Quantum crystal melting; machine-learning bird detection; soft robots.
Melting quantum crystal of electrons
Confirming a fundamental phase transition in quantum mechanics that was theoretically proposed more than 80 years ago but not experimentally documented until now, MIT researchers reported that they’ve observed a highly ordered crystal of electrons in a semiconducting material and documented its melting, much like ice thawing into water.
The team said it used a spectroscopy technique that relies on electron “tunneling,” a quantum mechanical process that allows researchers to inject electrons at precise energies into a system of interest — in this case, a system of electrons trapped in two dimensions. The method uses hundreds of thousands of short electrical pulses to probe a sheet of electrons in a semiconducting material cooled to extremely low temperatures, just above absolute zero.
With this technique, the researchers shot electrons into the supercooled material to measure the energy states of electrons within the semiconducting sheet. Against a background blur, they detected a sharp spike in the data. After much analysis, they determined that the spike was the precise signal that would be given off from a highly ordered crystal of electrons vibrating in unison.

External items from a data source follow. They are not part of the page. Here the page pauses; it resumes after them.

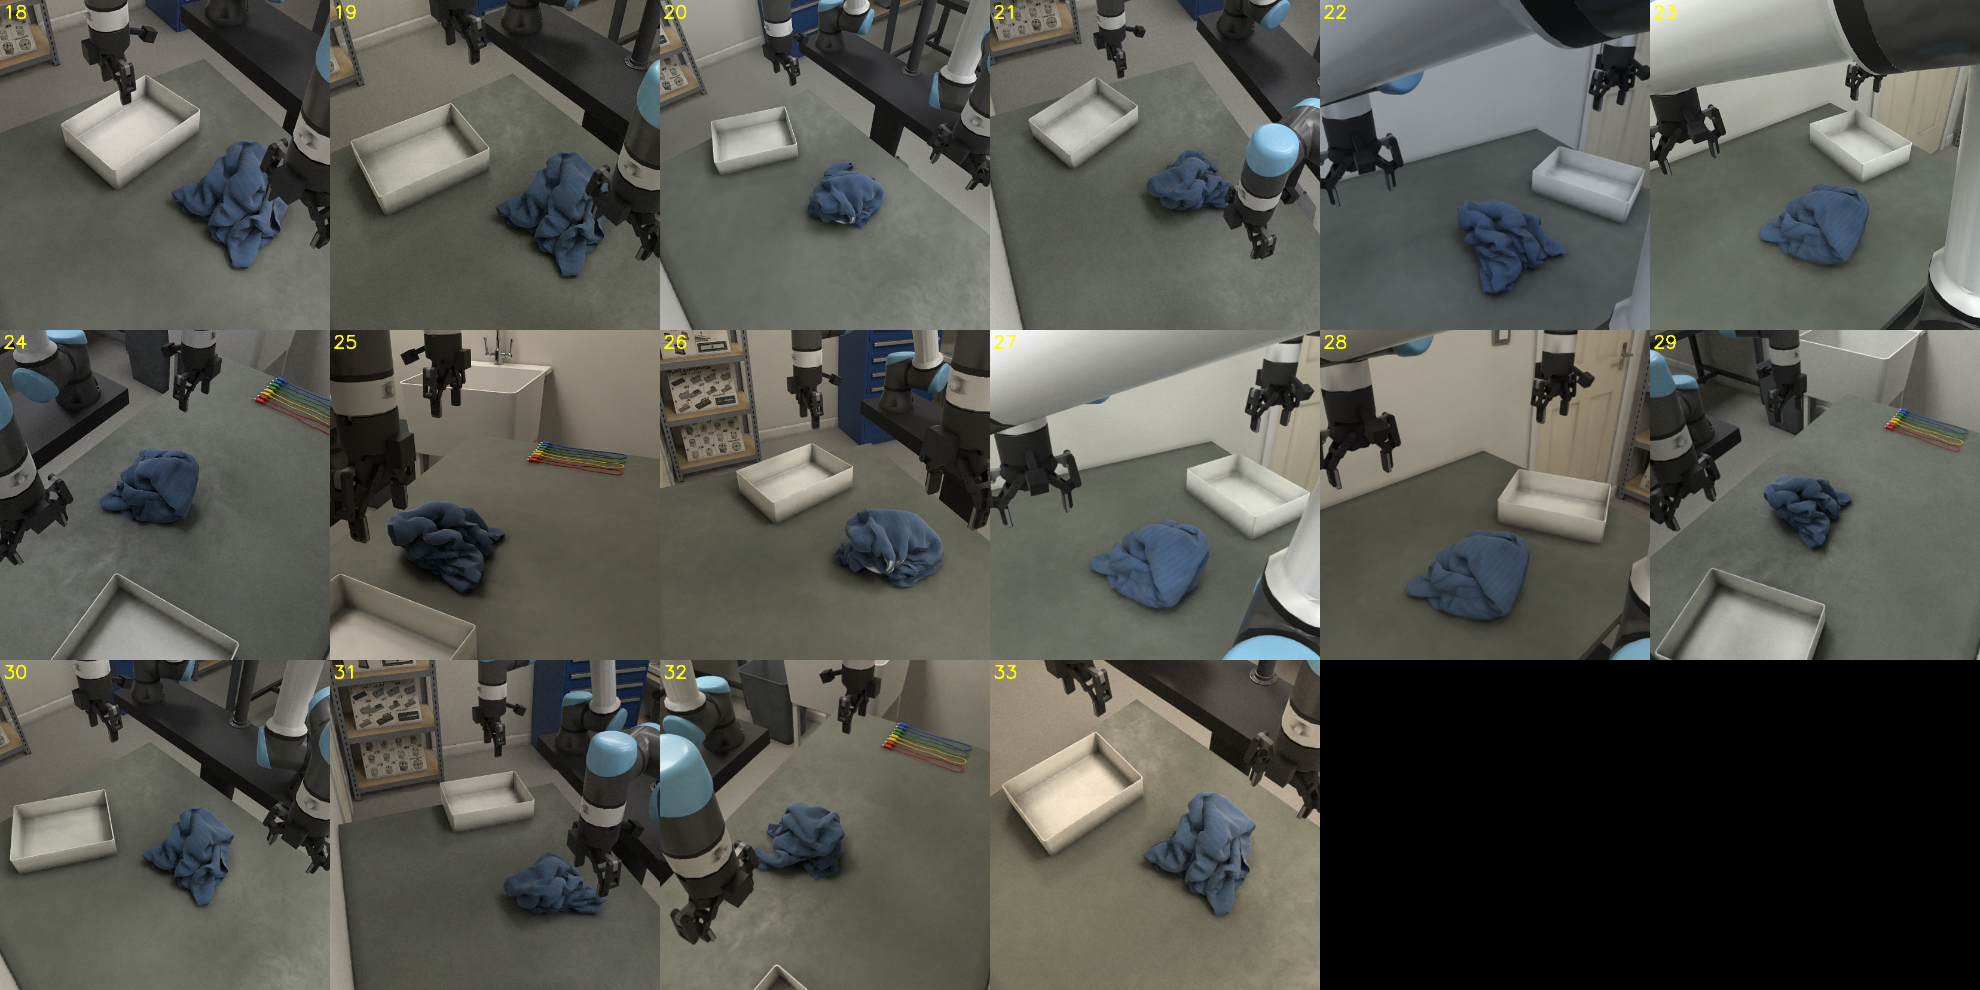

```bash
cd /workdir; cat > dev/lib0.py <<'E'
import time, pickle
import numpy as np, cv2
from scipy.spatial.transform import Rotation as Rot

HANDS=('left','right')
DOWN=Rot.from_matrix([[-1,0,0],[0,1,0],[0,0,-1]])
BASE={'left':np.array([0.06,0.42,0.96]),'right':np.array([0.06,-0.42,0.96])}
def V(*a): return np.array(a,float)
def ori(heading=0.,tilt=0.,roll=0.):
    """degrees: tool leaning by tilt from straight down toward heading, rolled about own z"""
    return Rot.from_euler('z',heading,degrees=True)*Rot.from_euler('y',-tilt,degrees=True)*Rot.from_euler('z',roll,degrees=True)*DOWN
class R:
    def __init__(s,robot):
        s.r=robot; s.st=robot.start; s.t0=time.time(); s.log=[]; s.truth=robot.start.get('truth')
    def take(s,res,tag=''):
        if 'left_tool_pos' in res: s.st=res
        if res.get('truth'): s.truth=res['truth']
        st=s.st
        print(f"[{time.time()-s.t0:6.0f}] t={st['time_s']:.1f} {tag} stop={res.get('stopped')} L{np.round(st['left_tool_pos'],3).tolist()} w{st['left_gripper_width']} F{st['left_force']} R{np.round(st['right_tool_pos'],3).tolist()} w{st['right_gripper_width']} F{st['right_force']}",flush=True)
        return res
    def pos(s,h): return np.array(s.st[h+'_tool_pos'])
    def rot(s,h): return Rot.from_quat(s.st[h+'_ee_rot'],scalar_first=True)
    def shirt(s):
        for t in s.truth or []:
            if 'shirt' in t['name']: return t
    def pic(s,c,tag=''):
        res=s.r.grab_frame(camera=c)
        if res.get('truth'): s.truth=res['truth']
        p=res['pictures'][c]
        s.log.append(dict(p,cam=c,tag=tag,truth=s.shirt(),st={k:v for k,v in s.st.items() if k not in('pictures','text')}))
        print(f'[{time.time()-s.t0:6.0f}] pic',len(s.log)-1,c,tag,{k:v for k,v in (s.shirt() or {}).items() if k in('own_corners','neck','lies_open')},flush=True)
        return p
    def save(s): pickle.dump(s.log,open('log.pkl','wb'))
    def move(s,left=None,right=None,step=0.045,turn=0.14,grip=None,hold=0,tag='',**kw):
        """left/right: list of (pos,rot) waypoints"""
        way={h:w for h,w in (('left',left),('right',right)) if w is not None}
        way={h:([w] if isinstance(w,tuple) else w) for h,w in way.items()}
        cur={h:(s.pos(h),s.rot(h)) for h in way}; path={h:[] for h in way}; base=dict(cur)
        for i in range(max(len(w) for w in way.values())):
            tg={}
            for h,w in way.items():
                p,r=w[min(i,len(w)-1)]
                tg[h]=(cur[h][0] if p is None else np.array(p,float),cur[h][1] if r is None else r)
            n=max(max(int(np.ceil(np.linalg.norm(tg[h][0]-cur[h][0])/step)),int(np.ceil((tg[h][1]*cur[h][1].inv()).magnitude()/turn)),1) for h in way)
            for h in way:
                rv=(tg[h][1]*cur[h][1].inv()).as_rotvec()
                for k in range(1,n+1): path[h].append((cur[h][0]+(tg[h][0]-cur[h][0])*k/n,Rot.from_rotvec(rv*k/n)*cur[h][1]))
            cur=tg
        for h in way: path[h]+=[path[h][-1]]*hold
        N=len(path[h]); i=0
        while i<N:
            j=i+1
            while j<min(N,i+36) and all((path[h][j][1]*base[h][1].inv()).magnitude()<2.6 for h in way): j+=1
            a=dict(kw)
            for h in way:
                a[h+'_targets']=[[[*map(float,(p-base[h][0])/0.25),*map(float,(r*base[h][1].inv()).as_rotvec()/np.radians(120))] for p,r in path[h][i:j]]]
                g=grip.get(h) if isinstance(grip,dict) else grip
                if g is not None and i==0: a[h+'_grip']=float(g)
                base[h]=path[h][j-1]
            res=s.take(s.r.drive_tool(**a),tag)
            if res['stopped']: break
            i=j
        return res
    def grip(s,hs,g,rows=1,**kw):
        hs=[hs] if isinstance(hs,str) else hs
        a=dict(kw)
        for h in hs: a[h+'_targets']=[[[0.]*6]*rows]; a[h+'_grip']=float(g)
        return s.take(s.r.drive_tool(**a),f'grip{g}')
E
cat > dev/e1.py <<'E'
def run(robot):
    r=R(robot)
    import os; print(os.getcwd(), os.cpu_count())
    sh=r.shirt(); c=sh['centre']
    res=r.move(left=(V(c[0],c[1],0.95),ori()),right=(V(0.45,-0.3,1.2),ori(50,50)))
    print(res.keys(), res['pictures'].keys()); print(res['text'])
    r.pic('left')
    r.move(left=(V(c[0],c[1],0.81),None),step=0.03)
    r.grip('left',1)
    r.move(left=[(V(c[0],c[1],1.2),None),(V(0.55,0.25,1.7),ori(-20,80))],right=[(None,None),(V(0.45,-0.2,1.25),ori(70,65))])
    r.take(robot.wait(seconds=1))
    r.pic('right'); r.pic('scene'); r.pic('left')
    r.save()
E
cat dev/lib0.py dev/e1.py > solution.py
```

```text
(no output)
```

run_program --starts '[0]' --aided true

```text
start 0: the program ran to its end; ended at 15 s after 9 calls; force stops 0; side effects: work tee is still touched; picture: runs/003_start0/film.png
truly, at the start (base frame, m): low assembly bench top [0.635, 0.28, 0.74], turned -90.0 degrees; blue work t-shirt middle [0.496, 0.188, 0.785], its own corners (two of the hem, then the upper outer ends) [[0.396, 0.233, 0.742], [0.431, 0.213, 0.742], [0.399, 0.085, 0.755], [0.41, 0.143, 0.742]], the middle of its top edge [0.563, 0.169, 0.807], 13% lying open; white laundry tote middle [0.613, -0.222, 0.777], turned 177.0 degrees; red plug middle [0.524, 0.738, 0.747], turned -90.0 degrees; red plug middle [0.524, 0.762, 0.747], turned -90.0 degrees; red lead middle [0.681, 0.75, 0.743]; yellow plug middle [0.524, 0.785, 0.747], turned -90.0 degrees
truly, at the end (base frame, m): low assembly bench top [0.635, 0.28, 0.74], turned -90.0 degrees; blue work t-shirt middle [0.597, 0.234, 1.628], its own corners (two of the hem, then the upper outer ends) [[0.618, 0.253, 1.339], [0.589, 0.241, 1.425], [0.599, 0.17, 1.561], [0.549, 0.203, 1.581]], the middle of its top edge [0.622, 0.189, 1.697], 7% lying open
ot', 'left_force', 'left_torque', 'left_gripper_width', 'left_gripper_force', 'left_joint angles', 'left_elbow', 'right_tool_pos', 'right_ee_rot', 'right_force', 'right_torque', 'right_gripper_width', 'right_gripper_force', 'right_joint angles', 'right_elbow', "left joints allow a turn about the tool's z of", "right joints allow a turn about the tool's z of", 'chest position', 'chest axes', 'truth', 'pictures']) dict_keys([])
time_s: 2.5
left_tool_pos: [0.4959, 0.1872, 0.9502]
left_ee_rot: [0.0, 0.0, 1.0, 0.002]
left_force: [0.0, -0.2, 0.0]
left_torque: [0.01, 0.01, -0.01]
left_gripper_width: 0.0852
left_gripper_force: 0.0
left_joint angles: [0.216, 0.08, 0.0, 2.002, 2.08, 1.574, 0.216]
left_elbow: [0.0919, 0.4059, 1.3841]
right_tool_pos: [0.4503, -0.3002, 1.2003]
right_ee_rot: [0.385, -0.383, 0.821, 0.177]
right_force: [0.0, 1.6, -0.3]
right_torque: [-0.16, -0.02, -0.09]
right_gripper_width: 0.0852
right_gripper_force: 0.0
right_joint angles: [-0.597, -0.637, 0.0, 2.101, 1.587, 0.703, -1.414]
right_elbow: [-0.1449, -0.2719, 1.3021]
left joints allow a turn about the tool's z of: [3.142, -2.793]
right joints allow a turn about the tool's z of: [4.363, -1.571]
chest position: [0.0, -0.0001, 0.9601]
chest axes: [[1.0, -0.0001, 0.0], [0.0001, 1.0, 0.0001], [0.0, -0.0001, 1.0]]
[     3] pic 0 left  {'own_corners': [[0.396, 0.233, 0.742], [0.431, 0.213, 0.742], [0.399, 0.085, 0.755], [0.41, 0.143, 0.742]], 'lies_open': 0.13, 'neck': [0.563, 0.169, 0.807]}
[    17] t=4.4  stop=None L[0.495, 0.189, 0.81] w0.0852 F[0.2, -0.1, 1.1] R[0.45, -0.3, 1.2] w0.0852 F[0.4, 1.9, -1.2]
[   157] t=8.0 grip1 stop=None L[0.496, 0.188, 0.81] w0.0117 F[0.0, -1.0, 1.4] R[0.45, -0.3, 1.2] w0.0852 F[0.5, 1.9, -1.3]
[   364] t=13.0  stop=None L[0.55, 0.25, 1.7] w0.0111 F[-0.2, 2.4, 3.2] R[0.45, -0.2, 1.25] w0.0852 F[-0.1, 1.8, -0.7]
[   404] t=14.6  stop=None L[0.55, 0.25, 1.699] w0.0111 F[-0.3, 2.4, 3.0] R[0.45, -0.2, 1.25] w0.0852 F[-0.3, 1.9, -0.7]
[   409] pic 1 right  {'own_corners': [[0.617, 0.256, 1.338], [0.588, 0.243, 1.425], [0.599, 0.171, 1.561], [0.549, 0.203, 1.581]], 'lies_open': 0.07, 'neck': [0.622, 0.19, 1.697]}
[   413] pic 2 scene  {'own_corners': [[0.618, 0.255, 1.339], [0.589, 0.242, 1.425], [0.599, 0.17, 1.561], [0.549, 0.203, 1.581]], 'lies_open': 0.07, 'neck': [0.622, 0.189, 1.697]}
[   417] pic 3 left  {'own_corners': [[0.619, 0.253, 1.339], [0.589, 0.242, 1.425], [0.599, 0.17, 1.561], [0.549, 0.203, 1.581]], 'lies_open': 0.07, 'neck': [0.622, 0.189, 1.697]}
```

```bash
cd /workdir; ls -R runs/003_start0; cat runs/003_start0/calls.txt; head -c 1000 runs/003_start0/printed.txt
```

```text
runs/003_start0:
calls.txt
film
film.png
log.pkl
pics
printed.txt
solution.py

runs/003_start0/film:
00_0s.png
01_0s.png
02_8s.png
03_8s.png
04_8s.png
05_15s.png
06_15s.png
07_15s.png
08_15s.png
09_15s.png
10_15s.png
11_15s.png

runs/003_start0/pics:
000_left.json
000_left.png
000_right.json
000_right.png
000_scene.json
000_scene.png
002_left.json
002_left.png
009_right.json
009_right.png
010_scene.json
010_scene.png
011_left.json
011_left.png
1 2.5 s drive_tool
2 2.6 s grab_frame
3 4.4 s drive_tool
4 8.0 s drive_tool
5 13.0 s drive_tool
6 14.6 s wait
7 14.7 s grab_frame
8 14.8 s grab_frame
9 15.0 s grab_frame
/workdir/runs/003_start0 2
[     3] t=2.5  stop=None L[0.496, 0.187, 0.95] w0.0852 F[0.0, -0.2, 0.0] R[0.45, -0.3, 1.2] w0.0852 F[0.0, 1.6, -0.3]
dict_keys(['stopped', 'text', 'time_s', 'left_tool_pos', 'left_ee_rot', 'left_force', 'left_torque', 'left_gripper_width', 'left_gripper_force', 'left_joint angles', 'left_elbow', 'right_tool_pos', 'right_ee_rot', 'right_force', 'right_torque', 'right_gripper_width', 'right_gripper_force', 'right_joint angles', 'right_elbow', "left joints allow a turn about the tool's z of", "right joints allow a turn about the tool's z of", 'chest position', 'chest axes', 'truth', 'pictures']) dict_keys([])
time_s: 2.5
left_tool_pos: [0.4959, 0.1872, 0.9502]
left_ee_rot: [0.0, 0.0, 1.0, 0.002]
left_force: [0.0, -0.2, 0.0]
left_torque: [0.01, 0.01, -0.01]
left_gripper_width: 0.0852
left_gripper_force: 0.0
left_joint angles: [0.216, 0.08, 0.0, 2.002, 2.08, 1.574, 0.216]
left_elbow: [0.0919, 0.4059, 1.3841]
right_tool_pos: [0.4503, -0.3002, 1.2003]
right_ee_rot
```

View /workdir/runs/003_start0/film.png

As the density of electrons was increased, essentially packing them into ever tighter quarters within the sheet, they found the data spike shot up to higher energies, then disappeared entirely, precisely at an electron density at which an electronic crystal has been predicted to melt.
The researchers believe they have finally captured the process of quantum melting — a phase transition in quantum mechanics, in which electrons that have formed a crystalline structure purely through their quantum interactions melt into a more disordered fluid, in response to quantum fluctuations to their density.
The idea for a crystal of electrons was first proposed in 1934 by the Hungarian-American physicist Eugene Wigner. Normally, semiconducting metals such as silicon and aluminum are able to conduct electricity in the form of electrons that ping-pong around at lightning speeds, creating a current through the material.
However, at ultracold temperatures, electrons in these metals should grind almost to a halt, as there’s very little heat left to spur their motions. Any movements electrons do exhibit, then, should be due to quantum interactions — the invisible forces between individual electrons and other quantum, subatomic particles.
Electrons, being negatively charged, naturally repel each other. Wigner proposed that for supercooled electrons at low densities, their mutual repulsive forces should act as a sort of scaffold, holding the electrons together yet apart at equally spaced intervals, thus creating a crystal of electrons. Such a rigid arrangement, which has since been coined a Wigner crystal, should turn a metal into an insulator rather than an electrical conductor.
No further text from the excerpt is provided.